Today my littlest brother would have been thirty-one. More than twenty-seven years later, some years it's not such a big deal. Some years it sucks the air out of the room. This year seems to have been one of those years. What can I say? This week I've watched little blond boys climb furniture and argue with their mommies, little guys who can run and laugh and say "pease" when begging indulgence. Maybe I'm feeling it more this year as Q struggles to approach things my baby brother once did easily. Sometimes, earth's gravity feels extra heavy.

So I'm just going to go start the dishwasher and pray that tonight brings sleep for all us exhausted parents of the living and the missing and the dead.
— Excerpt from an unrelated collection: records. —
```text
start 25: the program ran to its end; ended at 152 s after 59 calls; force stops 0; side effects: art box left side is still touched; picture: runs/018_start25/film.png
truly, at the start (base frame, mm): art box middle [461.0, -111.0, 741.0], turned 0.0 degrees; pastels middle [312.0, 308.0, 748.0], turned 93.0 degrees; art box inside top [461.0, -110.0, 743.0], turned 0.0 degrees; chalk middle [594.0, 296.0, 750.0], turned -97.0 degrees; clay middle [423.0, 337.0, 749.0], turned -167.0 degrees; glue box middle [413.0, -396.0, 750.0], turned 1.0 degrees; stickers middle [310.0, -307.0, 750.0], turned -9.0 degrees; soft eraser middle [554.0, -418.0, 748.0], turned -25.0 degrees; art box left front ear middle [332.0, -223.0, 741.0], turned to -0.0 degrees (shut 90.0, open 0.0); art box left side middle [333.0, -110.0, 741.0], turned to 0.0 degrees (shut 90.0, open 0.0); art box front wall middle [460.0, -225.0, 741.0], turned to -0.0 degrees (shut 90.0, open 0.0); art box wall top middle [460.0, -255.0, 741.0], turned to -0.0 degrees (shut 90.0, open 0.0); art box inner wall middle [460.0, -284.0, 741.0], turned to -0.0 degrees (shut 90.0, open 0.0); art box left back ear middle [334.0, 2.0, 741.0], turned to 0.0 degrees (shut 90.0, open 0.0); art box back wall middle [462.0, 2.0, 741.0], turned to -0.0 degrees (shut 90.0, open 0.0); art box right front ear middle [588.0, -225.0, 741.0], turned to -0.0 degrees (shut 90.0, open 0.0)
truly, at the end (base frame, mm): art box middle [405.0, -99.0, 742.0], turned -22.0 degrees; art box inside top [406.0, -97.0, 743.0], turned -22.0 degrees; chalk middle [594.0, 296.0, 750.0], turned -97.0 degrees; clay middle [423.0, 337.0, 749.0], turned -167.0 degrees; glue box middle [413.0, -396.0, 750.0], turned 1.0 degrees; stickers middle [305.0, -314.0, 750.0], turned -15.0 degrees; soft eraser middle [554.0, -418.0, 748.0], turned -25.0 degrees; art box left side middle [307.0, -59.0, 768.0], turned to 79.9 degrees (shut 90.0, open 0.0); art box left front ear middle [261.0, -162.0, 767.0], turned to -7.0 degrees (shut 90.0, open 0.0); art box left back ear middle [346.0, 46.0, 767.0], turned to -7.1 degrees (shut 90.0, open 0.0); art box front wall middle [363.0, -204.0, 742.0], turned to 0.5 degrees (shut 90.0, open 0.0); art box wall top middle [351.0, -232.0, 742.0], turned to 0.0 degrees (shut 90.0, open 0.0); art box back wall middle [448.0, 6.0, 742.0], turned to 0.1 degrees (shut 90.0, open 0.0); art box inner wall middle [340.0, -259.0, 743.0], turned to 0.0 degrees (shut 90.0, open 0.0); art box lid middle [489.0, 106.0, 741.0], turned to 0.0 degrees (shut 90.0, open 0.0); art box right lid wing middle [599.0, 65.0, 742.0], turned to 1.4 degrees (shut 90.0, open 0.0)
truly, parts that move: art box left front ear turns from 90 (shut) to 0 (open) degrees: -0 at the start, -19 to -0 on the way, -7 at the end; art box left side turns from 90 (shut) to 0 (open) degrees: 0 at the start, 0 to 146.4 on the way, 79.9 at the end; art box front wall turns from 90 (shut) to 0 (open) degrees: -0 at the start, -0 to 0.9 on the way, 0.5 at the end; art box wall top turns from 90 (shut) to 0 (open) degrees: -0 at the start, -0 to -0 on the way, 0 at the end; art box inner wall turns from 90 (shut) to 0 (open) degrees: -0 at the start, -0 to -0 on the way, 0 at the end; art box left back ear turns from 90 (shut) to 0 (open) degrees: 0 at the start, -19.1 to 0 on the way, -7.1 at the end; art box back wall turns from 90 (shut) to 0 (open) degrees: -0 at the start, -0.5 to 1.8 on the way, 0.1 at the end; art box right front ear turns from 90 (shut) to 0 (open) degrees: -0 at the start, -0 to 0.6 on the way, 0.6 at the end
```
And we'll count our blessings: for Valentine's my dad bought my mom a sweet ring to commemorate both her birthstone and their fortieth anniversary. This is so far out of character for my dad that I can't possibly explain it to you. But he reached outside his particular experience and understanding and did exactly the thing for his wife that he knew she really wanted. With all the crap in the world, they are better together every day. The grace involved in this leaves me a little breathless.

May you rest long and well this weekend, enjoying the company of your favorite people, conversation with your littles, hugs and smooches to sustain you, renewal in time with the Creator, and contentment in your surroundings. If you're having tears, I hope they're brief and kissed away by your beloved, as kindness steals the sadness away.



barnyardmama said...

I went looking for how big Q is, but I couldn't find it. I have a "feeding chair" from Target. It cost 30 dollars and it says that it's good til age four. You can put it in a recline position and strap the kid in. I bought it specifically so Charlie doesn't have to worry about being upright and eating--one thing at a time, no?

Also, my MIL is a HUGE Ambrotose fan. She started by making a paste to put on his soft spot and then started putting it in the bottles. I've found absolutely no research to back it, but after we started putting it in the bottles he became regular and one of his hands just opened up. The physiatrist said, "I can't explain it." The guy who invented it sells it under another name (he left Mannatech), and it's much cheaper if you buy it through him. I'll have to find out what the name is for ya. . .

~ V ~ said...

Hugs all around...I wonder if the person you were ticked at for complaining about their kids was the same one at whom I was ticked. Let's assume it was, ok? I would hate to think there are multiple people in the world that think that kids should be able to bounce back like nothing happened after having to wade through stuff that even adults shouldn't have to deal with. "Yes, they've dealt with A, B, C, D, AND E in their short lifetimes, but I've dealt with those issues just fine and my life is perfect now, so why can't they just straighten up and be perfect kids???" Ok, I'm paraphrasing...

C said...

Dear V,

Yes, m'dear, I'm sure it was the very same person. Your paraphrase is kinder than it could be. I'd like a little bleach or something to wipe it out my brain now, thanks.

Just one more thing--how on *earth* does this person get A so thoroughly and miss B-Z??? As a parent I'm just, just... speechless.

ROWR. There. That'll do it.

XO to the troops.

barnyardmama said...

Manapol is the name of generic Ambrotose, and in case you haven't noticed by now, I can't spell a lick, so please forgive any mistakes you see.